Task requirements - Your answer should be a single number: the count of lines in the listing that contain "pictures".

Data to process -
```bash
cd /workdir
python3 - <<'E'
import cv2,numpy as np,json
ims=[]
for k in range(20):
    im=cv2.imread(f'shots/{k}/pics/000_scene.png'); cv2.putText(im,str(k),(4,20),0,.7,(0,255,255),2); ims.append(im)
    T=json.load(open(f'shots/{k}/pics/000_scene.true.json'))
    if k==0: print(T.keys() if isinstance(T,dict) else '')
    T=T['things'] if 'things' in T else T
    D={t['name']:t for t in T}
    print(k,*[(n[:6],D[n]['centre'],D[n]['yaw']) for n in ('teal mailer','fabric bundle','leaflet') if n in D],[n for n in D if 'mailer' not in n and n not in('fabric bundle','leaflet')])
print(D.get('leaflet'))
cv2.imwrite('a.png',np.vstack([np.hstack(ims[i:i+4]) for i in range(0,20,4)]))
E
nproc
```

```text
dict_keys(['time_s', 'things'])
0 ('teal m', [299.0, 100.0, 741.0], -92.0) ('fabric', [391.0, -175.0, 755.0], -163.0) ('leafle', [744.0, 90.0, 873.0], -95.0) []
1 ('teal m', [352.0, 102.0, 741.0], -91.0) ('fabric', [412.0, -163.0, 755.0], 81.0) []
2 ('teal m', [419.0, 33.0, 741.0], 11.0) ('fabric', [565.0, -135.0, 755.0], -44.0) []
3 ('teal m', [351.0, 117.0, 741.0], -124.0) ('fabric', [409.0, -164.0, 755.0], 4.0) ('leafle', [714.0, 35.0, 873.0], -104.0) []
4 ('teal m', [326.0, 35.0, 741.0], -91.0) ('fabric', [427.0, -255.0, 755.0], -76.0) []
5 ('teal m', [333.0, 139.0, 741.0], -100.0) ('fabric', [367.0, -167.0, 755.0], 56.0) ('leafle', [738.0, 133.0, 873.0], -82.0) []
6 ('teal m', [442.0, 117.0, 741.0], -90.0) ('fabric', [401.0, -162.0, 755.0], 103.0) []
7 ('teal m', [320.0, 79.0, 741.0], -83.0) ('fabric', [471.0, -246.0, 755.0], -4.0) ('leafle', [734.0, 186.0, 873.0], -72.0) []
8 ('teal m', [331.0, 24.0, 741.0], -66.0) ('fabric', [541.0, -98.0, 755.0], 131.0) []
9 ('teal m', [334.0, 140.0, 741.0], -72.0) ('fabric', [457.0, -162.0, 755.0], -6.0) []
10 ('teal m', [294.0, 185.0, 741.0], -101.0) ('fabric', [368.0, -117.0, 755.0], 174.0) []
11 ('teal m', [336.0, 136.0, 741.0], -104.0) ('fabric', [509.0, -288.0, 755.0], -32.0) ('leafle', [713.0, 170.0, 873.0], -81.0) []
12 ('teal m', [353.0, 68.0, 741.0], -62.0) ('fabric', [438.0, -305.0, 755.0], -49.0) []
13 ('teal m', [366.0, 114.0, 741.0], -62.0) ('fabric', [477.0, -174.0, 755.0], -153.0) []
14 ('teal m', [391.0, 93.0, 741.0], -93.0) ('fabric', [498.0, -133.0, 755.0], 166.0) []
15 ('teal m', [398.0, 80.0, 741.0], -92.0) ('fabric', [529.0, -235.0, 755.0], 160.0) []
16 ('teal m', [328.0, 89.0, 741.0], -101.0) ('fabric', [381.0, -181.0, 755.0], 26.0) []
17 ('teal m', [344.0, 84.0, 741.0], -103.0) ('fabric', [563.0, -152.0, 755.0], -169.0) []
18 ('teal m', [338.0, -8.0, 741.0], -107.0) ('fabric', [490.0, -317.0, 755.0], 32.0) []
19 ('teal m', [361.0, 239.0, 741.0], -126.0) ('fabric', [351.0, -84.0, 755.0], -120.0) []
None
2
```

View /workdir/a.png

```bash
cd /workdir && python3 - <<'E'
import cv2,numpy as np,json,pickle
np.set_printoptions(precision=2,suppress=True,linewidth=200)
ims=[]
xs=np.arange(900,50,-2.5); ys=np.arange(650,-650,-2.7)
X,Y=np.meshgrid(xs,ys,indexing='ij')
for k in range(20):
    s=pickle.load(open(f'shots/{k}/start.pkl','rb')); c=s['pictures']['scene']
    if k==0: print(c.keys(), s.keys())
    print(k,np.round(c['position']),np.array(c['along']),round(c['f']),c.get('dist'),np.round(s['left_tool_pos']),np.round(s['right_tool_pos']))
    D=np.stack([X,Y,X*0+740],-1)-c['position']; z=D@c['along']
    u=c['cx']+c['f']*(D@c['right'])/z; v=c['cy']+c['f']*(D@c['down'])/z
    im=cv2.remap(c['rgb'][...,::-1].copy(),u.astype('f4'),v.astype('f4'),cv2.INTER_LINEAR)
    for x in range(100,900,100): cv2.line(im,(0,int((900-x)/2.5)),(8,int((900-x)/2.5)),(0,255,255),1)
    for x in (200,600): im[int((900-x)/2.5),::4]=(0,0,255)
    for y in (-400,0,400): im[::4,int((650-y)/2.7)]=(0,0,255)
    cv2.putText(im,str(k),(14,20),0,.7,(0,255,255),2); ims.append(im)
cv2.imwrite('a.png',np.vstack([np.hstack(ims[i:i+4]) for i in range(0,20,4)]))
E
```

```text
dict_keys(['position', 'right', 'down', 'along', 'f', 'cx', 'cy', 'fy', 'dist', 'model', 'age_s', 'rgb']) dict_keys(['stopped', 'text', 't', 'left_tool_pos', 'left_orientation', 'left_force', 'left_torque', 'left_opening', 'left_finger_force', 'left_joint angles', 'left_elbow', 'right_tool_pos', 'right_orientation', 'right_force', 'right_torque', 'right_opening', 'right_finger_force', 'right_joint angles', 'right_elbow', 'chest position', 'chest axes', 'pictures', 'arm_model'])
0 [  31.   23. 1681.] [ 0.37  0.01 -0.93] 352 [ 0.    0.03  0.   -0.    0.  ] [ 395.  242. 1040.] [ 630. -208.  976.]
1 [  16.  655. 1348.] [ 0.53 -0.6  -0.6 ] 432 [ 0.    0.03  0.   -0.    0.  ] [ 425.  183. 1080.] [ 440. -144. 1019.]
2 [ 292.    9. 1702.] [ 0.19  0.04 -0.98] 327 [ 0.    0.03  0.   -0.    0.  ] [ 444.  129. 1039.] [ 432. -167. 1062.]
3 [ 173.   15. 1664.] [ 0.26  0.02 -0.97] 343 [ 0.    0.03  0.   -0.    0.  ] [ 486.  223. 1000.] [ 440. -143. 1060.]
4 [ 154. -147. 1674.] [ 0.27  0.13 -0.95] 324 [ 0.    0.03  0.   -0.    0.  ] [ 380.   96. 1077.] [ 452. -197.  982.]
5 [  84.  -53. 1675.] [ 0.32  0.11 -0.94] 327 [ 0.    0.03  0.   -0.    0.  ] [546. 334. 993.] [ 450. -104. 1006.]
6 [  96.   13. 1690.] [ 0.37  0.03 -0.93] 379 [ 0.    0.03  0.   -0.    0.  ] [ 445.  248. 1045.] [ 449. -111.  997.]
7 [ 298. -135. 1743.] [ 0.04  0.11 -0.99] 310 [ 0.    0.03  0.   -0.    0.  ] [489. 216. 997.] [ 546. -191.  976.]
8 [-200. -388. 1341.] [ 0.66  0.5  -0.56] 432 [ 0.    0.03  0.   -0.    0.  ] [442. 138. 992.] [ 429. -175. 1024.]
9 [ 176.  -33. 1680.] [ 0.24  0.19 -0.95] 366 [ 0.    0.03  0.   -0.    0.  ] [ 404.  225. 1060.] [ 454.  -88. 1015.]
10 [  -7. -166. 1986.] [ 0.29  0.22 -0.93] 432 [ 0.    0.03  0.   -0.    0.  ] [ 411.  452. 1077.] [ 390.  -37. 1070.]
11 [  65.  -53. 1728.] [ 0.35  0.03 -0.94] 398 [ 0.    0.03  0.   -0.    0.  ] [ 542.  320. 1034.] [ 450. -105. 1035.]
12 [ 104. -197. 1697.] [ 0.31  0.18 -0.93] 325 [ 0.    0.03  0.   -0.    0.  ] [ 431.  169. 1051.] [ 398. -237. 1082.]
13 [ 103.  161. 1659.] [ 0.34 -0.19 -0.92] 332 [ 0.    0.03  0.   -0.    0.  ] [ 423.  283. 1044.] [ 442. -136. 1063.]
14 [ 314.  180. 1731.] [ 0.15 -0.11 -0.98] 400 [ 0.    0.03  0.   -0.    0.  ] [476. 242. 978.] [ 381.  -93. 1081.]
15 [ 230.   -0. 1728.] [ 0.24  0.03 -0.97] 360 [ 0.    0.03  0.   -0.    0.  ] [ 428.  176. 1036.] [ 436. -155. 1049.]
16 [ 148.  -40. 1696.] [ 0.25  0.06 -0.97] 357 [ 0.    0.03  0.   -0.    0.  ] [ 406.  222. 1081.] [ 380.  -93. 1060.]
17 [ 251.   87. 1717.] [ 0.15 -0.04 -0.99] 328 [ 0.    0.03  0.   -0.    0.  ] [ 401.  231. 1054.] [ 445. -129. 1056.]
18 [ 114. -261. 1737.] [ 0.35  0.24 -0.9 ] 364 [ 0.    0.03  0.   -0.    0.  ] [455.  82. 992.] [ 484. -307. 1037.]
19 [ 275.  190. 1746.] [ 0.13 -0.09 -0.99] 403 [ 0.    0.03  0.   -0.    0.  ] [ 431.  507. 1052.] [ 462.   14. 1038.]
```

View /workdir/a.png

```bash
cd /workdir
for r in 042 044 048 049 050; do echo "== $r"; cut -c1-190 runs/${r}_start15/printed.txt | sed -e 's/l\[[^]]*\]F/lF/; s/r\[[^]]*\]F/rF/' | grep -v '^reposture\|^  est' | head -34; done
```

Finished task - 2